U.S. Treasuries 1. U.S. Bonds
U.S. Treasury yields rose on Tuesday with the benchmark yield hitting a seven-week high as the biggest overhaul of the U.S. tax code in more than 30 years appeared on track to become law by the end of the week. The selloff in Treasuries also steepened the yield curve due to profit-taking, reversing some of the flattening for a second day. Benchmark 10-year Treasury yield was up 7 basis points to 2.459 percent after hitting its highest since late October. The two-year yield touched a nine-plus year peak of 1.861 percent, while five-year yield reached 2.230 percent, which was the highest since April 2011.
2. Chinese bonds
Yields of cash bonds were little changed in China’s interbank market in the morning session of Tuesday, while the Treasury bonds also traded in a narrow range. Market was quiet in the near term, liquidity was basically stable, but cross-year capital was short of supply. The turnover of the most active bonds dropped sharply, as most institutional investors were busy in dealing with cross-year provisions.

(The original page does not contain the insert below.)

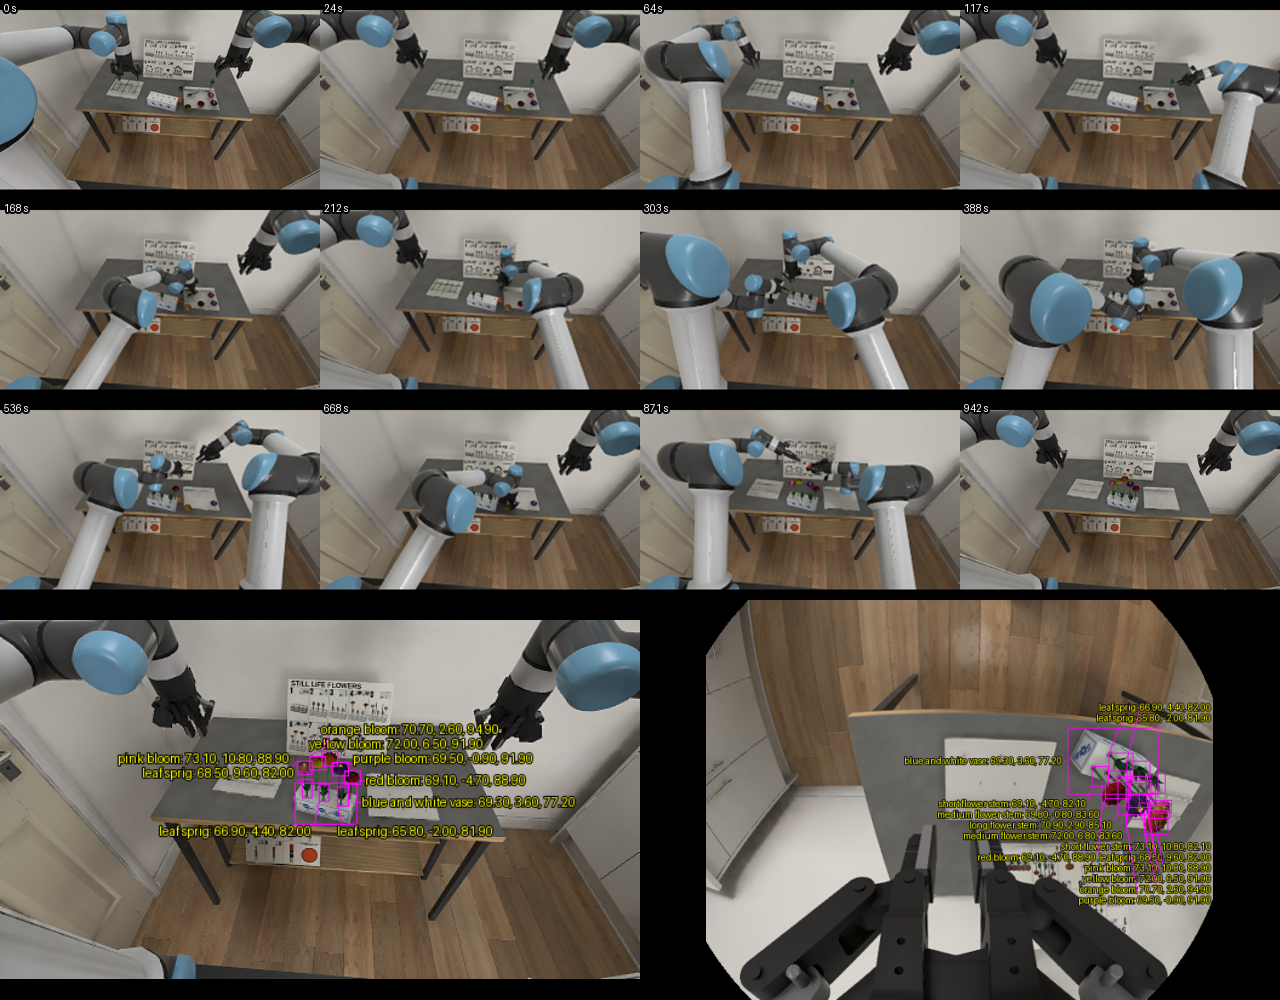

Stock Market 1. U.S. Equities
U.S. stocks fell on Tuesday as excitement over the likelihood of a tax code revamp was offset by concern over its effect on years of monetary policy stimulus and the future of interest rates. The Dow Jones Industrial Average fell 37.45 points, or 0.15 percent, to 24,754.75, the S&P 500 lost 8.69 points, or 0.32 percent, to 2,681.47 and the Nasdaq Composite dropped 30.91 points, or 0.44 percent, to 6,963.85.
2. Hong Kong Equities
Hong Kong stocks followed Asian markets higher after a record-beating run on Wall Street amid optimism over the likely passage of U.S. tax reforms. At close of trade, the Hang Seng index was up 203.25 points or 0.7 percent at 29,253.66. The Hang Seng China Enterprises index rose 1.11 percent to 11,541.88.
3. China Equities
Chinese stocks settled higher at session high for the second consecutive day on Tuesday, led by financial, middle and small caps. Major indexes steadied last week after an extended correction. The Shanghai Composite Index closed up 28.62 points or 0.88 percent at 3,296.54. The trading volume of Shanghai A-shares rose to 150.7 billion yuan from 149.6 billion yuan.